The lens design process
They don’t just appear out of thin air. Somebody has to design every new lens, and it’s a constant challenge to get lenses sharper, smaller, faster and cheaper, and even to make new kinds of lenses that no-one has seen before.
1. Demand
At Canon, new lens designs are driven by customer feedback and requests, but sometimes a new material or production process will come along that offers an opportunity to make something entirely new or radically improve an existing lens.
2. Design
This is carried out using highly sophisticated CAD software that can factor in the properties of the glass materials available and even production tolerances, to predict the performance of any lens design with a remarkable degree of accuracy – and this is verified by production samples.
3. Feasibility
New lens designs are fine in theory, but that doesn’t mean it’s going to be practical to make them. This is where the lens development team steps in, to transform a theoretical design into a working lens. Here, the skill and experience of the takumi, or craftsman, is vital.
4. Production
One of the takumi’s tasks is to ‘train’ the factory machinery to carry out as many tasks as possible automatically. The Utsunomiya plant has self-calibrating automatic lens polishing machines, for example. But some stages, particularly the assembly and testing of more advanced L-series lenses, still has to be done by hand.
5. Automation
The technologies pioneered in Canon’s L-series lenses may filter down into consumer products assembled in Canon’s other plants, as long as they can be adapted for an assembly-line approach. The L-series is always at the forefront of optical design, though, and benefits from this precise, hand-crafted approach at the Utsunomiya plant.

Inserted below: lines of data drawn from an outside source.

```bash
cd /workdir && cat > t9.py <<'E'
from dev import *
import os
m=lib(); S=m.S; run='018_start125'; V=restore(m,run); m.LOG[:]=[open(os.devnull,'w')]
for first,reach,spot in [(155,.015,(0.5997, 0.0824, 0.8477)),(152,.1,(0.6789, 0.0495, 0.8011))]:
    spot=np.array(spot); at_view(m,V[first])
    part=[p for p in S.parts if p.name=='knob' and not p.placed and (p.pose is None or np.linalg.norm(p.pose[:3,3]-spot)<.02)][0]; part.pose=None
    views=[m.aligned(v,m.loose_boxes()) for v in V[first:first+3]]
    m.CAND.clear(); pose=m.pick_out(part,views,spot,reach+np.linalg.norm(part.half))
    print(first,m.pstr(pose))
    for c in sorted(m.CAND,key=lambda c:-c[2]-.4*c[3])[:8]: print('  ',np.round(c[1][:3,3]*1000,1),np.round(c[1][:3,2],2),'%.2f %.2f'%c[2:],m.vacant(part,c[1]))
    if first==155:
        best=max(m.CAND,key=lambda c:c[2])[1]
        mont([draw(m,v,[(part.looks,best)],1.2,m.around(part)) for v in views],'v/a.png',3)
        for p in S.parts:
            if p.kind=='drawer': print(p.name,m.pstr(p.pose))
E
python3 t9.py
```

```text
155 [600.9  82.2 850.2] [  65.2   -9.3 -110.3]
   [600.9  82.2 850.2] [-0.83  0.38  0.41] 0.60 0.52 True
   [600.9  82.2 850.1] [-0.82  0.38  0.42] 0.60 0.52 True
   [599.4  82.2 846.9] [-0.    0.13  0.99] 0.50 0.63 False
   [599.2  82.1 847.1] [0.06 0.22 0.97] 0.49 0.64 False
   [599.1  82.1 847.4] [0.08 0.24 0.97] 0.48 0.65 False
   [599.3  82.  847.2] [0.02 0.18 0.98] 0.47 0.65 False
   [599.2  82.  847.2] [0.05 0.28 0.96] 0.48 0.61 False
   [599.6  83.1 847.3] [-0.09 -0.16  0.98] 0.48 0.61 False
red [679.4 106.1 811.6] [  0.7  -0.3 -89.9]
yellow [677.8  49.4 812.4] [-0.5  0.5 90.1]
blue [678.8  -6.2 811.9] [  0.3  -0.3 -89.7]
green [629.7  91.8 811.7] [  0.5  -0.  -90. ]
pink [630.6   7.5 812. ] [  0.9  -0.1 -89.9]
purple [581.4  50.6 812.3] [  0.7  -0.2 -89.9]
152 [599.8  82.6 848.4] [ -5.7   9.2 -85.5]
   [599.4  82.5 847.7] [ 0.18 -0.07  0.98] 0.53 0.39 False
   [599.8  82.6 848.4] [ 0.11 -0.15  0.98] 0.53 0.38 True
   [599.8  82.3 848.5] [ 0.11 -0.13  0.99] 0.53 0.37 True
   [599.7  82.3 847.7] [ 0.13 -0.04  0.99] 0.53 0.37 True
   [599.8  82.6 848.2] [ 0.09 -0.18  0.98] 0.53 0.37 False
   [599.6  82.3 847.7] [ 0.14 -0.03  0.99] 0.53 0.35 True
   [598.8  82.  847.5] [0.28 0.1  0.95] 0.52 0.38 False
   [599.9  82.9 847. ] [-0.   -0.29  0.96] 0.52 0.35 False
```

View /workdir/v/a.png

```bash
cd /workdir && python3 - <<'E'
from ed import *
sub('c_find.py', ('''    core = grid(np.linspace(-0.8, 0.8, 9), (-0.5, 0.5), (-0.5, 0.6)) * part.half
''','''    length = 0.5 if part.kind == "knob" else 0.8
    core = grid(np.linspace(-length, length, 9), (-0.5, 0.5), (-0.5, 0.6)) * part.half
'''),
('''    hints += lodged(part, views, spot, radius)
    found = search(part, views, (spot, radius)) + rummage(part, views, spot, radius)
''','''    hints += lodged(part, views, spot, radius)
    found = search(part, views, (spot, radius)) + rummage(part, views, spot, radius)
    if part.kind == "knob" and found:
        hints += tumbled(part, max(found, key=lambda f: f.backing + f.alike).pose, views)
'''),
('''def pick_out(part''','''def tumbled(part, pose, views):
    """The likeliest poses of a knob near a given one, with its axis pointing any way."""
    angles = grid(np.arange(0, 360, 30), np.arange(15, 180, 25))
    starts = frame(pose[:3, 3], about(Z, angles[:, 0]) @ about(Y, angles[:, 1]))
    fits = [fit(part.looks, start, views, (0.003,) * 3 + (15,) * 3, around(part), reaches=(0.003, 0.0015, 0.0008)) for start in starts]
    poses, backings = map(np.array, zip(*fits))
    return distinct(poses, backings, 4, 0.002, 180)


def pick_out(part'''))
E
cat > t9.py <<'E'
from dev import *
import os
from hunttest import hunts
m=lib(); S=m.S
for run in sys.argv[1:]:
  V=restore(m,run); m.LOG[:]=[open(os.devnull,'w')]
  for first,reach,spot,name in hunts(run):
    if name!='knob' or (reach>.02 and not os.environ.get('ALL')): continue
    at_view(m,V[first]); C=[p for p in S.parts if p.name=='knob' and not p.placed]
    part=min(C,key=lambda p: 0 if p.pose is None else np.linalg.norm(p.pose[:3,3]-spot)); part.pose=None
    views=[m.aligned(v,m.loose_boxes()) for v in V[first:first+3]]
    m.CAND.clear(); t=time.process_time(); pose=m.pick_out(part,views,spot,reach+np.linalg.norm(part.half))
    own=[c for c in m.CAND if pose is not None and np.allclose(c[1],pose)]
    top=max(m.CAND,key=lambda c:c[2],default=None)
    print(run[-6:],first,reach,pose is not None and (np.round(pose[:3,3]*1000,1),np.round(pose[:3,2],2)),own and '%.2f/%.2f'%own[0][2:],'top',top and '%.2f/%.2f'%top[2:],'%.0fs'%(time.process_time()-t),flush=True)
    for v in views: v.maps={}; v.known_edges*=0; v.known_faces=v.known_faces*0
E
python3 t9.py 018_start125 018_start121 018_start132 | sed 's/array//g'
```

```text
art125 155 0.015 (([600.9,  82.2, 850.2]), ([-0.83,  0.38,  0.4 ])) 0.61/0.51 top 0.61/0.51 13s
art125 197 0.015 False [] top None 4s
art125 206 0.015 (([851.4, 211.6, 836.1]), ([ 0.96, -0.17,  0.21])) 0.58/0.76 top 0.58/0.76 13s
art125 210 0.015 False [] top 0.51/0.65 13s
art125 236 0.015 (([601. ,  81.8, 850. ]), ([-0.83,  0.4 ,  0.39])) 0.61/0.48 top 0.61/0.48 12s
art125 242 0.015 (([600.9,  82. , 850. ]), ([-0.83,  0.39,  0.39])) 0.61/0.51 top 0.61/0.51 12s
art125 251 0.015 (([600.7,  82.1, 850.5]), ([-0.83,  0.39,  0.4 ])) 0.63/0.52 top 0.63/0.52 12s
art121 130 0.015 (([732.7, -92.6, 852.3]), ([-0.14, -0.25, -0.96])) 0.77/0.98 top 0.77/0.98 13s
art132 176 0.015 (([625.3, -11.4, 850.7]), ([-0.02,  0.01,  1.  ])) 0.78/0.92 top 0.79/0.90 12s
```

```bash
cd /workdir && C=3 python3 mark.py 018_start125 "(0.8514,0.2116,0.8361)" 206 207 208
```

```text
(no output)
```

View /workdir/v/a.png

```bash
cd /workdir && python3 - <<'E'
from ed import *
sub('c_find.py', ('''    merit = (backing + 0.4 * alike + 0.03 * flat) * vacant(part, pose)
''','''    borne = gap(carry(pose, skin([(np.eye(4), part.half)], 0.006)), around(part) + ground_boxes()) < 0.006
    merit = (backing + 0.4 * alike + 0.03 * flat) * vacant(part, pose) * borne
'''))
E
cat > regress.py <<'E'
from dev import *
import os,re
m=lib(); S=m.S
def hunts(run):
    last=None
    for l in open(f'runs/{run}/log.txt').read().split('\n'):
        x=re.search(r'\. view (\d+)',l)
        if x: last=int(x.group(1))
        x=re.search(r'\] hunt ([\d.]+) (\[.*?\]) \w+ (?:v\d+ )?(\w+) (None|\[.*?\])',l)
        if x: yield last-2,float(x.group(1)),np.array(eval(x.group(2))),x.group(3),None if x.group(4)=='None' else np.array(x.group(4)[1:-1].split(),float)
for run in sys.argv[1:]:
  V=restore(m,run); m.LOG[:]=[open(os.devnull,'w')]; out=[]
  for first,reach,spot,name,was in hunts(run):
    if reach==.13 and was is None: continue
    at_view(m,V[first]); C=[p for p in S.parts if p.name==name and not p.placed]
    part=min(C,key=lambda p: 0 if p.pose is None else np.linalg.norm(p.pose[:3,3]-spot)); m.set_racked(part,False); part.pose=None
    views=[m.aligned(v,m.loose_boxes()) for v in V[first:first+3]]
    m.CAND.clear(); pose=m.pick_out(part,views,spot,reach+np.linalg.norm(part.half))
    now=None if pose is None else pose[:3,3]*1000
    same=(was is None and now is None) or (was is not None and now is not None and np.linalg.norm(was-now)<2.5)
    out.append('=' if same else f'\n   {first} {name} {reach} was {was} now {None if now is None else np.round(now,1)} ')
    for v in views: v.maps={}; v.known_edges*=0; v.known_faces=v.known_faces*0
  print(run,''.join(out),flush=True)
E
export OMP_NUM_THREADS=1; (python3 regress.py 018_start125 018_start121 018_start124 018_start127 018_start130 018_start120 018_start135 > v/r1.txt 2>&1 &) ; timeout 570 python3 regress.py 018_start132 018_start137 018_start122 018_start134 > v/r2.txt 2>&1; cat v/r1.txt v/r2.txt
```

Facts & Figures: Canon lens extremes
Fastest Canon’s EF 85mm f/1.2L II USM offers legendary bokeh and background blur and, along with the 50mm f/1.2, is the fastest lens in the current Canon line-up.

Longest The Canon EF 800mm f/5.6L IS USM is the longest lens in the Canon

Widest (rectilinear) Canon’s extraordinary EF 11-24mm f/4L USM is still the widest rectilinear wide-angle lens for any format.

Closest Most macro lenses top out at 1:1 reproduction, but the MP-E 65mm f/2.8 1-5x Macro lens goes right up to 5x magnification.

Best corrections The TS-E 17mm f/4L is Canon’s widest perspective-control lens, and it can correct perspective distortion – perfect for architecture.

Biggest zoom range The EF 28-300mm f/3.5-5.6L IS USM offers a 10.7x zoom range, the longest zoom range of any full‑frame EF lens in the line-up.